日本のスポーツの聖地として長い歴史を誇る国立競技場が2025年から民営化されることになりました。今後どんな形で運営されていくのでしょうか?
6月18日放送の『CBCラジオ #プラス!』では、光山雄一朗アナウンサーが、CBC論説室の北辻利寿特別解説委員に、この民営化について尋ねます。
民営化とは?
アイドルグループ・嵐のファンの光山は、国立競技場と言えば嵐のライブを思い出すそうです。
スポーツとともにコンサート会場というイメージもあります。
この国立競技場が民営化されるとはどういうことでしょうか?
北辻「NTTドコモを中心とするグループが優先の交渉権を得たということで、来年4月から30年間、運営していきます。提案の額は528億円です。どう活用されていくのか楽しみです」
2度の東京オリンピック
現在の国立競技場は二代目となります。
初代は1958年(昭和33年)アジア大会の開催を機に、メイン会場として明治神宮の外苑に作られました。

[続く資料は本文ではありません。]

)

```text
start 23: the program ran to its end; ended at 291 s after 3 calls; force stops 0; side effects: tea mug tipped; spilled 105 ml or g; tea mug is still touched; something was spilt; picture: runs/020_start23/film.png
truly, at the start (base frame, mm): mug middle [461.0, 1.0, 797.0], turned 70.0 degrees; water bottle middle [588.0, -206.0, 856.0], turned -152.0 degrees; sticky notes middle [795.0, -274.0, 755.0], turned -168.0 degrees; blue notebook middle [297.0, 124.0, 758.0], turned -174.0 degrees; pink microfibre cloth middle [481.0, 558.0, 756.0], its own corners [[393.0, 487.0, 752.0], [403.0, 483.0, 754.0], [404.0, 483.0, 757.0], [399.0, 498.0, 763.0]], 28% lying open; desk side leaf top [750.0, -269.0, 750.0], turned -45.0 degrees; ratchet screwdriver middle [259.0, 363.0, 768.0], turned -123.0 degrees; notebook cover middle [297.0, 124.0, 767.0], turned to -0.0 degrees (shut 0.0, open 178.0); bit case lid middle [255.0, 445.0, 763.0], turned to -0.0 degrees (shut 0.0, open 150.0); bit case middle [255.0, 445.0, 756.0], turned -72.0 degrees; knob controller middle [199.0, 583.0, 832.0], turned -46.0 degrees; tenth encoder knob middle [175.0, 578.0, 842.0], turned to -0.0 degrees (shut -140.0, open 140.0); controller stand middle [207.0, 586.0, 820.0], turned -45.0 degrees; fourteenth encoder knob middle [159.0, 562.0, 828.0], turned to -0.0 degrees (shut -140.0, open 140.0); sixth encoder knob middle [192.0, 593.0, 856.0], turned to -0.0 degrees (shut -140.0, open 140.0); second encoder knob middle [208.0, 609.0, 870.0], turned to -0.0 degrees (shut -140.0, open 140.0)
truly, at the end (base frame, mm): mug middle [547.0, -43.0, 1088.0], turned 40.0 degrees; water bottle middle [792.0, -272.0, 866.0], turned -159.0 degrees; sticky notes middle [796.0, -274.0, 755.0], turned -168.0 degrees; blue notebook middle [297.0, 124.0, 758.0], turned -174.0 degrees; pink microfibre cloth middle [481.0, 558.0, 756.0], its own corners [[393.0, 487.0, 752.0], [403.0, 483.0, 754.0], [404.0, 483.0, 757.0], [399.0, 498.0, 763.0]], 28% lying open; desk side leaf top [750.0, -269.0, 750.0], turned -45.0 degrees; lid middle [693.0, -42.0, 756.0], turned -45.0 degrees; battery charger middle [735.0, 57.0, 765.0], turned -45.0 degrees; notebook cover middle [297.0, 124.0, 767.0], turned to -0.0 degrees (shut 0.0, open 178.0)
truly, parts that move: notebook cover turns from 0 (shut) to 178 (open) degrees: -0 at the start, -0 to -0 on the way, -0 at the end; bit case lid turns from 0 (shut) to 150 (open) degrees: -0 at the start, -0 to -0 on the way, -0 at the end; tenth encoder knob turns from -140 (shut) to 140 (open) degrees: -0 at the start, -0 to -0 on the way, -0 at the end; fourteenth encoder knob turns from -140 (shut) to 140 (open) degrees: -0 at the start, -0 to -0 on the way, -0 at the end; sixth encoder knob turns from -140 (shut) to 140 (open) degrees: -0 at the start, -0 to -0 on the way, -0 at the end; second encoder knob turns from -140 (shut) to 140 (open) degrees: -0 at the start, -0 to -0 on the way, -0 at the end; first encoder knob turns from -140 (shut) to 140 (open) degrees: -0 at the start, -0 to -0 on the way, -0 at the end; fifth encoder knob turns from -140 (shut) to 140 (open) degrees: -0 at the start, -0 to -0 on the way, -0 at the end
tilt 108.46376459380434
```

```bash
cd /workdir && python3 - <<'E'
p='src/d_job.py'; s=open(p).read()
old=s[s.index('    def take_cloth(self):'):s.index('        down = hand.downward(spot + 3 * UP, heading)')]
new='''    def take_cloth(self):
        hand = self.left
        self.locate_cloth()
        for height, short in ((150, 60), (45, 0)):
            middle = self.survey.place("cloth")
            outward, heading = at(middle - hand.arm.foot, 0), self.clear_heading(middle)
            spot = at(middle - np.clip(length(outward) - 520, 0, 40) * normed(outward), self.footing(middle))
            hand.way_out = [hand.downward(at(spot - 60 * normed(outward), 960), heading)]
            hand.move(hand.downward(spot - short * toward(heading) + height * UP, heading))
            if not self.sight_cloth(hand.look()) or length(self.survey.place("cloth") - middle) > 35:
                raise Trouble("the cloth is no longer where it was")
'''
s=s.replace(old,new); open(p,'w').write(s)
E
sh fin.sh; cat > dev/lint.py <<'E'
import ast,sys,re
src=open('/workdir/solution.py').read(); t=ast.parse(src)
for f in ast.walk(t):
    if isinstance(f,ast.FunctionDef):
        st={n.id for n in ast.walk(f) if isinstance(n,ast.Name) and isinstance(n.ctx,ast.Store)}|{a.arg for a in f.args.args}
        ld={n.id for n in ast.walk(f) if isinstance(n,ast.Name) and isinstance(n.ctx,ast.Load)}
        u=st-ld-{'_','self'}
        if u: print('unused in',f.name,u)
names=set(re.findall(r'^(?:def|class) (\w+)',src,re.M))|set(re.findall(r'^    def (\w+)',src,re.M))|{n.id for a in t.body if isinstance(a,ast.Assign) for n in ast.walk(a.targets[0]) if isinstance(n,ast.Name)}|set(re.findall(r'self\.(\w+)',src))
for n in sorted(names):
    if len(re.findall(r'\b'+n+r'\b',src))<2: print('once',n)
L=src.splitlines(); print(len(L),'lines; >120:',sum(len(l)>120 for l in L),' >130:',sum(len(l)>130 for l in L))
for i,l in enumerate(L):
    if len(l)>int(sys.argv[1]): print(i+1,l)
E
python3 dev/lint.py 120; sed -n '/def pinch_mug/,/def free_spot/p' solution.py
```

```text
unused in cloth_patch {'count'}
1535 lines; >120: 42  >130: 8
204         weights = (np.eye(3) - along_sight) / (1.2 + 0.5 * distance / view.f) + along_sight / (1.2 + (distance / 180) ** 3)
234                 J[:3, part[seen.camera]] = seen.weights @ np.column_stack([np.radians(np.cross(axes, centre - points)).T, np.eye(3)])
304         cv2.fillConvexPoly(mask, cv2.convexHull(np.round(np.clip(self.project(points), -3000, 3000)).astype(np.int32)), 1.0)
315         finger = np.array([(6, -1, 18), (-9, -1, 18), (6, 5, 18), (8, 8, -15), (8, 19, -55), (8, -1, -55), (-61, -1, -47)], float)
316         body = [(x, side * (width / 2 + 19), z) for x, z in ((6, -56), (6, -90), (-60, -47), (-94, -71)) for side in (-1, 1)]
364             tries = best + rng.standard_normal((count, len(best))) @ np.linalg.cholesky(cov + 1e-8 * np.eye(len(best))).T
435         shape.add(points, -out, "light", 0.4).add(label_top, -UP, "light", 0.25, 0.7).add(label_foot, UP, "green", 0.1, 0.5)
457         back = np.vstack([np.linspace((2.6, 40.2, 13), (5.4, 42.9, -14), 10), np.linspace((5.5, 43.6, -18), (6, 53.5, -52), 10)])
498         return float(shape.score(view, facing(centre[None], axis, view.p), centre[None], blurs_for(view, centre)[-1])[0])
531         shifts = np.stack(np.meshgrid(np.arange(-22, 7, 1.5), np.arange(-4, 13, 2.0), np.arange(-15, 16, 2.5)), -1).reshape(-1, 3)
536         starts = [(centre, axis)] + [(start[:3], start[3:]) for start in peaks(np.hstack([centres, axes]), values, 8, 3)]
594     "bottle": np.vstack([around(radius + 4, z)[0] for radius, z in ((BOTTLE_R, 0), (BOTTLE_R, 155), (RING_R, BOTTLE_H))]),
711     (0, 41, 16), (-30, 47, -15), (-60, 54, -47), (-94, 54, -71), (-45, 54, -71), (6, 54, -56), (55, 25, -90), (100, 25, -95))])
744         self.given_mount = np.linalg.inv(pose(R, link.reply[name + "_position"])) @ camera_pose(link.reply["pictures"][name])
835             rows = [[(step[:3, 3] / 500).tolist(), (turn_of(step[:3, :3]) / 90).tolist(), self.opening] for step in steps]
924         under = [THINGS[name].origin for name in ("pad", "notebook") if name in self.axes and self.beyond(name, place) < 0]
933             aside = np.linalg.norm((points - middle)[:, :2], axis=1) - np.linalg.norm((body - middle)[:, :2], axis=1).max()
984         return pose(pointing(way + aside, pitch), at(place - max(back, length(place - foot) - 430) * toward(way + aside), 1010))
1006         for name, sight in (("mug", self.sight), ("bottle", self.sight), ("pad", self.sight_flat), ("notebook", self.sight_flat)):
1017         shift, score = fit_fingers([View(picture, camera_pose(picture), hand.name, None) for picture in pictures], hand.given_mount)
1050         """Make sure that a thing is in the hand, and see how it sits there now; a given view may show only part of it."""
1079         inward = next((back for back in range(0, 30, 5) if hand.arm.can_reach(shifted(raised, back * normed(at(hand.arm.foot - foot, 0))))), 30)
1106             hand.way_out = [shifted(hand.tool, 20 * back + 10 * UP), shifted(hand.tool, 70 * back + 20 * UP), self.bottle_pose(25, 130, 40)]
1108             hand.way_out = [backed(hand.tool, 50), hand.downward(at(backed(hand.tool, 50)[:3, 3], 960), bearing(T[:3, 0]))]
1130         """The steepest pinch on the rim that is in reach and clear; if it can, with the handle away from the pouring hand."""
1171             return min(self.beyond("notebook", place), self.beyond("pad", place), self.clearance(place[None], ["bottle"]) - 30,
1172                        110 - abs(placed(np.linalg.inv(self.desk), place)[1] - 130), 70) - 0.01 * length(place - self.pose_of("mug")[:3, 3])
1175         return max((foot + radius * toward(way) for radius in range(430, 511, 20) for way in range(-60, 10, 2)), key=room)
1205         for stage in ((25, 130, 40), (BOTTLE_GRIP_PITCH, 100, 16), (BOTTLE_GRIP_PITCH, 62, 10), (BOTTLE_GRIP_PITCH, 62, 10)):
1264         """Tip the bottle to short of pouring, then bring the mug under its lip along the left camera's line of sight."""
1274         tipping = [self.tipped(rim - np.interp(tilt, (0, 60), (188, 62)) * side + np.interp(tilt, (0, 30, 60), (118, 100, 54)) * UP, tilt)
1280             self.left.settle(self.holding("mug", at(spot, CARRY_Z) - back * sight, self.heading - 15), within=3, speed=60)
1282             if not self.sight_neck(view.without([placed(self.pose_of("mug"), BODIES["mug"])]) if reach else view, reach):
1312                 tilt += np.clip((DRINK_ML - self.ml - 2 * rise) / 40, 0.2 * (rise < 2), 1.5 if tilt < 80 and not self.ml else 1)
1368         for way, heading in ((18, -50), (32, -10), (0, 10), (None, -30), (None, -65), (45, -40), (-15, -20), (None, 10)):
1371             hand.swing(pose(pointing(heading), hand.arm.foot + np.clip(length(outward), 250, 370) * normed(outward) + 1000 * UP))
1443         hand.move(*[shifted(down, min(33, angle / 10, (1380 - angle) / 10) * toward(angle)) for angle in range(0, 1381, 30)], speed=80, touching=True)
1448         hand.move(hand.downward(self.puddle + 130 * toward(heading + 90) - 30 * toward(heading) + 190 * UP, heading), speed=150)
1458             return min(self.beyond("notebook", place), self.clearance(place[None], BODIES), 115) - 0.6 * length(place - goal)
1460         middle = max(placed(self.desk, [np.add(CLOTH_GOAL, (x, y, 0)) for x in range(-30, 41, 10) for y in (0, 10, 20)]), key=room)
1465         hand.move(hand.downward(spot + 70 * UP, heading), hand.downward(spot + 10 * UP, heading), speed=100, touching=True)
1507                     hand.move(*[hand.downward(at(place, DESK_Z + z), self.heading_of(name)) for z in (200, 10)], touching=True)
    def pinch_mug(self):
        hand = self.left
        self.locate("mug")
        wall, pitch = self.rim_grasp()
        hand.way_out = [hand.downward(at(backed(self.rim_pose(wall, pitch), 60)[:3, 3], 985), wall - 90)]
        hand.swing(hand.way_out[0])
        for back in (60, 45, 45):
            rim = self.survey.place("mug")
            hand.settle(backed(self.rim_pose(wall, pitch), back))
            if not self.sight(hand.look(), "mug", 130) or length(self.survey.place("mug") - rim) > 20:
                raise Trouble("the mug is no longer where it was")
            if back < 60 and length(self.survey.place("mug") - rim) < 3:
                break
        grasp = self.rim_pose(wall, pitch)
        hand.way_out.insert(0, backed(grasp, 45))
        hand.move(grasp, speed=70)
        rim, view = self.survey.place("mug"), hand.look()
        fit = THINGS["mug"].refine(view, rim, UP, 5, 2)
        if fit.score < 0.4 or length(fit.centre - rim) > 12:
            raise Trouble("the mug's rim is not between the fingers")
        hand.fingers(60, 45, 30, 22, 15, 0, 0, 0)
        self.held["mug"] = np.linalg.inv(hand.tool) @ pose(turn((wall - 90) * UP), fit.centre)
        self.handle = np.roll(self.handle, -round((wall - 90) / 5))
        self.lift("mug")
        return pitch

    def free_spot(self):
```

北辻「1964年、最初の東京オリンピックのメインスタジアムでした。収容人数が7万人を越し、日本を代表する国際的な競技場として、高校サッカー、天皇杯のサッカー、大学ラグビー、ラグビー日本選手権など、スポーツの聖地として人気を博してきました。
2020年に二度目の東京オリンピックが予定され、現在の競技場に建て直されました。
隈研吾さんの『杜のスタジアム』というコンセプトに決まって、鉄骨と木材のコラボによる競技場が建設費1600億円でできました。地上5階地下2階、観客席は6万人です」
オリンピックその後
オリンピック、パラリンピックが終わった後、十分に活用されているかどうかが問題です。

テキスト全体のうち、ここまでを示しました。